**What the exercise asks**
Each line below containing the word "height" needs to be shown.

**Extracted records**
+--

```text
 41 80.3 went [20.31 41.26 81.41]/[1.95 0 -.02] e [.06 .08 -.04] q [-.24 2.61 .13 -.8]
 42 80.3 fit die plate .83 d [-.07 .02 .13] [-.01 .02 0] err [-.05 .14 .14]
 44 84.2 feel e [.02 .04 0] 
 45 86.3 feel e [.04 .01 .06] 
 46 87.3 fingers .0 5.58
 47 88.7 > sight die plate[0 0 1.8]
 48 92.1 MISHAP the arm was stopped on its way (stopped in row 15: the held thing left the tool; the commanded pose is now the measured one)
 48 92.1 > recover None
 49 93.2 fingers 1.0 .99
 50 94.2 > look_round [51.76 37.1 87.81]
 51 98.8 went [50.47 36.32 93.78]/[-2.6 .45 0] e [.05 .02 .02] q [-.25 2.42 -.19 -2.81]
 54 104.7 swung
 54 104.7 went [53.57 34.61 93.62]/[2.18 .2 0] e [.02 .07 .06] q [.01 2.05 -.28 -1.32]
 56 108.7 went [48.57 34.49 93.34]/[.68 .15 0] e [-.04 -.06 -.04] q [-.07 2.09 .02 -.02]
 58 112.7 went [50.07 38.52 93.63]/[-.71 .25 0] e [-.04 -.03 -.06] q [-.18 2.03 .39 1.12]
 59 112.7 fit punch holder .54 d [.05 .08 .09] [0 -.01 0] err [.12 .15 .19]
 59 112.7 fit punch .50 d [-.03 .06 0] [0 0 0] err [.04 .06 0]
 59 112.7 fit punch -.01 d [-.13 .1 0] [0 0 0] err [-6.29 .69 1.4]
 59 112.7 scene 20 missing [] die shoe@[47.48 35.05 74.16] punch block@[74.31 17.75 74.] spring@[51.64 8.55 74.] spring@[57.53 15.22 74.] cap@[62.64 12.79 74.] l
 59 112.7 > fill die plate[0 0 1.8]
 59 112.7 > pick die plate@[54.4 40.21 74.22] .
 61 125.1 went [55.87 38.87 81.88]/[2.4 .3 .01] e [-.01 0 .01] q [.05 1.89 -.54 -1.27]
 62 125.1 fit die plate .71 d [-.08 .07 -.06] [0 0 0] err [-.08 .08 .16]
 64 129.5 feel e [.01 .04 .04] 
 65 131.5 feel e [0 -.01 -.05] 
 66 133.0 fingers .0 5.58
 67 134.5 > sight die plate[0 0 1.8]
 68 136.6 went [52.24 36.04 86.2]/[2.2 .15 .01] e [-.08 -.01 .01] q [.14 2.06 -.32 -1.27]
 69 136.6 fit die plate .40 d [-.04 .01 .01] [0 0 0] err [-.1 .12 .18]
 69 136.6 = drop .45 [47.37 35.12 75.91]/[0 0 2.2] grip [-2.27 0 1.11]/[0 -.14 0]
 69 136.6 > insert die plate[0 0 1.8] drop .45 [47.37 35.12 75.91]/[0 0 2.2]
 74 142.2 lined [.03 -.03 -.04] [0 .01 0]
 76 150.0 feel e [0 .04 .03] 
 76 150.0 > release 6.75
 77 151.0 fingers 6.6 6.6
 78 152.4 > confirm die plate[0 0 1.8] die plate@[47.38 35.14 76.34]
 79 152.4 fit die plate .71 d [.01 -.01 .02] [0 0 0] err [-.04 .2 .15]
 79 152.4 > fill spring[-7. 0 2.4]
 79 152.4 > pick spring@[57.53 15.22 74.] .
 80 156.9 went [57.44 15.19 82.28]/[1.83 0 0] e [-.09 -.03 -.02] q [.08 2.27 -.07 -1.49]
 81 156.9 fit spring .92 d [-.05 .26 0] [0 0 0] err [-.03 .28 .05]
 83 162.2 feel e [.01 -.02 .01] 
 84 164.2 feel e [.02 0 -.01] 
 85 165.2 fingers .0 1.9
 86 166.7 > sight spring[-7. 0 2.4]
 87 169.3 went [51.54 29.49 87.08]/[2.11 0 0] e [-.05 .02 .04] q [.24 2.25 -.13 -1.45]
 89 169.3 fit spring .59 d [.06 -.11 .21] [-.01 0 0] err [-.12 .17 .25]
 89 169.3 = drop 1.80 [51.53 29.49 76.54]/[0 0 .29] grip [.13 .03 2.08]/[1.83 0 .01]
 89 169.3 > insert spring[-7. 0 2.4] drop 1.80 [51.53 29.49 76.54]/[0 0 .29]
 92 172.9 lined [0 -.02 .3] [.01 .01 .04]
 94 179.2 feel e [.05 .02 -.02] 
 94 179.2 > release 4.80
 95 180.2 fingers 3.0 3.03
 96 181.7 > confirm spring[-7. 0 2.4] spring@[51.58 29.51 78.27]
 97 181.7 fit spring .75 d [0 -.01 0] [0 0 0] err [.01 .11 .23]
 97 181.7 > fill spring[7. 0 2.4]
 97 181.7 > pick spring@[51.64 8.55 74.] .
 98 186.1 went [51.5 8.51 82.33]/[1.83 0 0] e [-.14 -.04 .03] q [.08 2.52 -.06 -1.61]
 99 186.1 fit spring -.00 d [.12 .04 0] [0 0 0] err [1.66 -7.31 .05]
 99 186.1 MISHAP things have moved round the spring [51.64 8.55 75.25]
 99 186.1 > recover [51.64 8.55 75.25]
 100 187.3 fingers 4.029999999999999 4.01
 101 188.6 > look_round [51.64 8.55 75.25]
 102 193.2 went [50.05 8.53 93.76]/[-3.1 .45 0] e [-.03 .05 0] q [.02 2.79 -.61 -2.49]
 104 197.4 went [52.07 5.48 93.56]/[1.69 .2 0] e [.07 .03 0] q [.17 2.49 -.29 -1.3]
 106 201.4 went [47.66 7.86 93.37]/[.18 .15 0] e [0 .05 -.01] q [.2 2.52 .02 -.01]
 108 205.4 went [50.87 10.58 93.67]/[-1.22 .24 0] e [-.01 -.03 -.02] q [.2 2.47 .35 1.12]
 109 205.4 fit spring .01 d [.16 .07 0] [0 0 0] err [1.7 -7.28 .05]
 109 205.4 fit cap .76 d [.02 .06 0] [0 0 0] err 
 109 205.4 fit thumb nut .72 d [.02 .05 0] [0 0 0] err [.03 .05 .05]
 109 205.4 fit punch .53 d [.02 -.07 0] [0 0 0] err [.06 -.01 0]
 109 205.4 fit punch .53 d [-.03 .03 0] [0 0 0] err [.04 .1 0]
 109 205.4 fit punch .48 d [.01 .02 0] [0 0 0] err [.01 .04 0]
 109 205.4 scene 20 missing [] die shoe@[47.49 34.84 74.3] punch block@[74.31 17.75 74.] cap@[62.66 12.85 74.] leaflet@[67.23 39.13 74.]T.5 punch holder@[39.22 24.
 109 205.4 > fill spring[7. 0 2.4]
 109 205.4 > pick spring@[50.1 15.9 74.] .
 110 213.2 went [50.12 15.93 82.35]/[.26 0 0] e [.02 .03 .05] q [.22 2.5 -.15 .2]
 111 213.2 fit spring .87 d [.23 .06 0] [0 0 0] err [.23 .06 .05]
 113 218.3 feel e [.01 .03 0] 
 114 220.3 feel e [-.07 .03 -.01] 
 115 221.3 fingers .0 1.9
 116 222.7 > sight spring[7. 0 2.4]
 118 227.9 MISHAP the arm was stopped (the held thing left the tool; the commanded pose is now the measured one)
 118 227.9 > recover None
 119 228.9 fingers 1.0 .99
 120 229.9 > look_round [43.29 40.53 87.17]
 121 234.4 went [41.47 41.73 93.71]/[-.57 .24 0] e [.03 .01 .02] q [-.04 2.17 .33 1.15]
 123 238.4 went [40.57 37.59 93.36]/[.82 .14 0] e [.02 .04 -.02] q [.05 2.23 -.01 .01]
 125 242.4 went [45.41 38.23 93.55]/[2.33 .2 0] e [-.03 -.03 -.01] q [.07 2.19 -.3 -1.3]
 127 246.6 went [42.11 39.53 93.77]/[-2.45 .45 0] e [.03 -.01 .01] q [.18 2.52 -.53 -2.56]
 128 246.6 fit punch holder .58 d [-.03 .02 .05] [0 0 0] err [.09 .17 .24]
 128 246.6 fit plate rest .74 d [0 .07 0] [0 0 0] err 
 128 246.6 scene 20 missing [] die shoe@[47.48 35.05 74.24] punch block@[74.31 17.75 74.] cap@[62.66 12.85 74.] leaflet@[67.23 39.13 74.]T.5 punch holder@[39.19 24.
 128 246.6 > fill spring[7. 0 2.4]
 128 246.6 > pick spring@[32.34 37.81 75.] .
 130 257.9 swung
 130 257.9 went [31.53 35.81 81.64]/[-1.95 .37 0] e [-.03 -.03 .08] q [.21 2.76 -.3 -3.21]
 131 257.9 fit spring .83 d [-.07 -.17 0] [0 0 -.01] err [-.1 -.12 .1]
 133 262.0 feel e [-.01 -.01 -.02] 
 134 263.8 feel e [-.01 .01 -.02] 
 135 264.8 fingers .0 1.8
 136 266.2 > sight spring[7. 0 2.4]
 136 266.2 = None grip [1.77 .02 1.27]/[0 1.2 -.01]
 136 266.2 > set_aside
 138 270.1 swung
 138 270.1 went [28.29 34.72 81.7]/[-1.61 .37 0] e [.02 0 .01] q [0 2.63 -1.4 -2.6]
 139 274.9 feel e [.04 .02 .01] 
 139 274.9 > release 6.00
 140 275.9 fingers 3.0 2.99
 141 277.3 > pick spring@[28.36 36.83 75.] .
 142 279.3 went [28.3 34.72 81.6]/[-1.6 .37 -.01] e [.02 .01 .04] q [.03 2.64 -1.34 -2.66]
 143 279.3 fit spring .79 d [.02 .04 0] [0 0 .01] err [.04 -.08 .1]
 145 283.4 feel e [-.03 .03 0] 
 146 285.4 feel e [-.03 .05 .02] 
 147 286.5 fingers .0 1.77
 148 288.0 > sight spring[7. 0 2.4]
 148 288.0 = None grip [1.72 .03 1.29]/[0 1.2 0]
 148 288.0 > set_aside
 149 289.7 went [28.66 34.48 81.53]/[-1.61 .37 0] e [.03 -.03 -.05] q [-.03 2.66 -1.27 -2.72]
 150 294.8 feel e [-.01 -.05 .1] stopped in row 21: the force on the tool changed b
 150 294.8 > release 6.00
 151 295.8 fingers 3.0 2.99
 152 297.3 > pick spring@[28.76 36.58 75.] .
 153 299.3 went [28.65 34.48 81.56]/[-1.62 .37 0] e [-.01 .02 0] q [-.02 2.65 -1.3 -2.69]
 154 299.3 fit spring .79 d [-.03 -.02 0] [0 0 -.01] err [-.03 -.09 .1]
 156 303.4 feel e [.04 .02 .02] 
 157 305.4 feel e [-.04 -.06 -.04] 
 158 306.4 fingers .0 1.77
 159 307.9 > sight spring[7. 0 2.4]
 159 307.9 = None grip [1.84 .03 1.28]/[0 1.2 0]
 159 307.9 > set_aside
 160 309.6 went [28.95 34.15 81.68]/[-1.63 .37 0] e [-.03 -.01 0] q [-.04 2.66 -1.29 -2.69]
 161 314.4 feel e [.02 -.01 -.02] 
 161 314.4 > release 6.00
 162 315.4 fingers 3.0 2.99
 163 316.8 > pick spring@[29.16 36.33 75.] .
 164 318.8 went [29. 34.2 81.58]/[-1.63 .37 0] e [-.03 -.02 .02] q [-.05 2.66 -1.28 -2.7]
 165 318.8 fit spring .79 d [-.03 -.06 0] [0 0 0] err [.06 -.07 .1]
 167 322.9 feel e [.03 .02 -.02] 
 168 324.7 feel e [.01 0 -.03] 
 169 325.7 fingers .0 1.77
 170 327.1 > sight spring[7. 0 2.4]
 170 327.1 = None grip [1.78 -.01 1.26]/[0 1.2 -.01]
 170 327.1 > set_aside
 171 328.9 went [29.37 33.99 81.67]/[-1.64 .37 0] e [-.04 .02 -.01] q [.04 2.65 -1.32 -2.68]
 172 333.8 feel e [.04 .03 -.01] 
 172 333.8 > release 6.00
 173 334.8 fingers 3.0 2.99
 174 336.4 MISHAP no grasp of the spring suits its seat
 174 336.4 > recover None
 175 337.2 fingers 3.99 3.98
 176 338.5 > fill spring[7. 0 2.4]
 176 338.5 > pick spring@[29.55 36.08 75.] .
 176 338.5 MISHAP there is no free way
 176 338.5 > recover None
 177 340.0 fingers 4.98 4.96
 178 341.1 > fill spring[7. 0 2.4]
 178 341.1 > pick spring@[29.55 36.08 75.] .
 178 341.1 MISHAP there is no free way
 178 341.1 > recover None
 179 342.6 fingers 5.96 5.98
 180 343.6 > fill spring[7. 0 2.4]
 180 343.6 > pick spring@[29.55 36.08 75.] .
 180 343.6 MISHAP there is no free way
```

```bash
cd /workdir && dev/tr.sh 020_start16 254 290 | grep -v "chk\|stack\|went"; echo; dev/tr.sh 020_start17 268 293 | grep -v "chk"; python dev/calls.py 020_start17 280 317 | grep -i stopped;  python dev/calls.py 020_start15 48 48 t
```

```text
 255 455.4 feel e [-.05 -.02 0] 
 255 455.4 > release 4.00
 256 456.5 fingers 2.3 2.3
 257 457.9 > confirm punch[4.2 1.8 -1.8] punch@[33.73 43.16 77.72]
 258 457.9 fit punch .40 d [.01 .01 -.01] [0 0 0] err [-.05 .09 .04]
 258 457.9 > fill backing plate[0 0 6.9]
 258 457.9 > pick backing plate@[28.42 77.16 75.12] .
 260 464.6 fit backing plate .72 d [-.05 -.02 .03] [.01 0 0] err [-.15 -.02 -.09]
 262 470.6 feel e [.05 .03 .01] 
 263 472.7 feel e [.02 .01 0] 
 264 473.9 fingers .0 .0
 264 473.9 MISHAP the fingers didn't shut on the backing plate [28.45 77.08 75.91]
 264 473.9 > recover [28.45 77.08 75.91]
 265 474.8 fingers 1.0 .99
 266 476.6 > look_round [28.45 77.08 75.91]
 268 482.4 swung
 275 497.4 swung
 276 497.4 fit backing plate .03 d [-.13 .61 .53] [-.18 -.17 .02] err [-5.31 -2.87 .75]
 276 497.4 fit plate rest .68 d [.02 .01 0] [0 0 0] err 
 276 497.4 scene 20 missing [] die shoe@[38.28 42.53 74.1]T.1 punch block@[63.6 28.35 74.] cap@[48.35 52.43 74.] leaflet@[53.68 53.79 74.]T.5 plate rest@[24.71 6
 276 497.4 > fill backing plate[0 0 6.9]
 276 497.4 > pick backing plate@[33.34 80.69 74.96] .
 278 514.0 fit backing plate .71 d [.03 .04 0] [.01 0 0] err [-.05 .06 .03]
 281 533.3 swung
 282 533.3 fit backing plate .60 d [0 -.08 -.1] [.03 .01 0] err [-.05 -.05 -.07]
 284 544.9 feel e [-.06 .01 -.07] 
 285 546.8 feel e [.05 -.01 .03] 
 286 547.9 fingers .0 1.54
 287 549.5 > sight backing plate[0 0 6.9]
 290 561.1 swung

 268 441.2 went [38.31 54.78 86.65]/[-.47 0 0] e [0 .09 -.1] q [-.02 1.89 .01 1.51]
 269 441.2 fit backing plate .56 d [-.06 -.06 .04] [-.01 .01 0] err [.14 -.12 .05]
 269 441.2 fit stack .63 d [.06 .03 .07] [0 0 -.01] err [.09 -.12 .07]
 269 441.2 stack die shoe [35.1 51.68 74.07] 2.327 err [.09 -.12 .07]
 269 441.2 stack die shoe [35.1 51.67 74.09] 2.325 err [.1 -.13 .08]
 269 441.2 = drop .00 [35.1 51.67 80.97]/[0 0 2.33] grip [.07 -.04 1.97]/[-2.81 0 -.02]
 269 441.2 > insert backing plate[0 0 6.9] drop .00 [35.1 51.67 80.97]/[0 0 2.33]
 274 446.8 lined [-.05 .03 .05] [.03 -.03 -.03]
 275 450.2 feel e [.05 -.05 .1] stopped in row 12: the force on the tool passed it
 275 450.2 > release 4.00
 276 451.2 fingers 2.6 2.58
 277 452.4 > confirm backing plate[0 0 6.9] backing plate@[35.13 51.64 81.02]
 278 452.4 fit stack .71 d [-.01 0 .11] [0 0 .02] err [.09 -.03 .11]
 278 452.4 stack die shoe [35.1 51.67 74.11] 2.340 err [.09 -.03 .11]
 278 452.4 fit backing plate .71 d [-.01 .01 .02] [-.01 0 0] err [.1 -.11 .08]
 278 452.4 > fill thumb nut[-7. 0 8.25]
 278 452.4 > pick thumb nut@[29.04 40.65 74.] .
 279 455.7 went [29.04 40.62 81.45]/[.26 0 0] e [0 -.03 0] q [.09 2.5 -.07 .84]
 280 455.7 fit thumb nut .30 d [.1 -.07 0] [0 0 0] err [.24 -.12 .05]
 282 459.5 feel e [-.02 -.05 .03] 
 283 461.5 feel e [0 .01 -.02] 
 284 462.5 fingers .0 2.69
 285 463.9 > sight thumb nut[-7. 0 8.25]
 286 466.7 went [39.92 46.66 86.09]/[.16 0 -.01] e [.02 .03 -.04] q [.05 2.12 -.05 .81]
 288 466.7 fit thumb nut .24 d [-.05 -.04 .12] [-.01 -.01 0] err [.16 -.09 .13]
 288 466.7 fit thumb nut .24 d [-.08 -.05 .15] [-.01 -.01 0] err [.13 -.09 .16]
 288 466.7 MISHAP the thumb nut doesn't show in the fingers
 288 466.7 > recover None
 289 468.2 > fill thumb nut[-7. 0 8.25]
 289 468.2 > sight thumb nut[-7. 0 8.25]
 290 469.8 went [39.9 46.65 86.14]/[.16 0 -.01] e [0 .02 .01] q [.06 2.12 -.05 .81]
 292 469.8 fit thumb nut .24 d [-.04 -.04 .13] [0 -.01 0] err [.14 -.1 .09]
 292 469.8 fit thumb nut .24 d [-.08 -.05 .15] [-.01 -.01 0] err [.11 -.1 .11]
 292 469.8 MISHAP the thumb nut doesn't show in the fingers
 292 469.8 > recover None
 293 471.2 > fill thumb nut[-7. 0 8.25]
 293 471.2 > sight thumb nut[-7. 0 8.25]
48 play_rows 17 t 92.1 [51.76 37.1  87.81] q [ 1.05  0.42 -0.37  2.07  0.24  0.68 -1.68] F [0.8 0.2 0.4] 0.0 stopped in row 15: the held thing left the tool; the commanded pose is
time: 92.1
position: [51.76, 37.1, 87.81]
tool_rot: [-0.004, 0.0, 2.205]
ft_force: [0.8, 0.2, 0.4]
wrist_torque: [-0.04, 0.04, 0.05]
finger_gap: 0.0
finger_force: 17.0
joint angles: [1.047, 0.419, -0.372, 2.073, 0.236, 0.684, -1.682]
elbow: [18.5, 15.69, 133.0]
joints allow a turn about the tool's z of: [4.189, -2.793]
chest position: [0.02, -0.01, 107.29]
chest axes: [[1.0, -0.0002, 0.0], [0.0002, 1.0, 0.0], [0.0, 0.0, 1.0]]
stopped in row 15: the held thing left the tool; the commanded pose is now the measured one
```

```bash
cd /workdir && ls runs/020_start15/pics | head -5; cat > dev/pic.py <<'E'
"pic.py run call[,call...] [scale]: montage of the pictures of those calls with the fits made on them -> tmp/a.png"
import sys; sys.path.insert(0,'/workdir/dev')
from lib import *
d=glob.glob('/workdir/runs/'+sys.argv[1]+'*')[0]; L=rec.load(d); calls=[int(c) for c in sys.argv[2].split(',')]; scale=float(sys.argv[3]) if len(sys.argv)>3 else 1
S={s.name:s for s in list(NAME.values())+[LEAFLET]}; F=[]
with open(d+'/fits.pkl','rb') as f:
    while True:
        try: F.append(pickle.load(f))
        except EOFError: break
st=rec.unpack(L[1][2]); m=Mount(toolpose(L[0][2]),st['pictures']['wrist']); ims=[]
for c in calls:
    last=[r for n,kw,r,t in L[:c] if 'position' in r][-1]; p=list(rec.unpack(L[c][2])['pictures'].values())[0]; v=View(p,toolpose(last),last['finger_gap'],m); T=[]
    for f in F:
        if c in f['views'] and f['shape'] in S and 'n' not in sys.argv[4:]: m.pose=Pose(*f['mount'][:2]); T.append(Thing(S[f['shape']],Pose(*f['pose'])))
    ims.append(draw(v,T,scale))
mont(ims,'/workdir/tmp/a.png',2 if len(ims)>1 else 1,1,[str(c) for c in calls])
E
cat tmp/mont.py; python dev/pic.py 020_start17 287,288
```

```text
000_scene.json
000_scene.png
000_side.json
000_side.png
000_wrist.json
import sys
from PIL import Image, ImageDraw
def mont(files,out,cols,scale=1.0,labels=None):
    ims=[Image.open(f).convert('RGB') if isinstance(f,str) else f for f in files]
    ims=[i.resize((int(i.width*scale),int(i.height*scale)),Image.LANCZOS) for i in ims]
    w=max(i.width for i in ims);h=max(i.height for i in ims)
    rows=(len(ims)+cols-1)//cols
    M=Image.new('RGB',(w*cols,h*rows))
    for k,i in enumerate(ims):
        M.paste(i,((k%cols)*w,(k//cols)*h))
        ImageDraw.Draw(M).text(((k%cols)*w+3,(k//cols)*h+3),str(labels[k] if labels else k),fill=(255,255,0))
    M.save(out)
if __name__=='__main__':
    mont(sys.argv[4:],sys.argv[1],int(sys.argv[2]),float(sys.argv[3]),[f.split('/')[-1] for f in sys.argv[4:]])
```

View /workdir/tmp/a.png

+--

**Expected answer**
    ims=[i.resize((int(i.width*scale),int(i.height*scale)),Image.LANCZOS) for i in ims]
    w=max(i.width for i in ims);h=max(i.height for i in ims)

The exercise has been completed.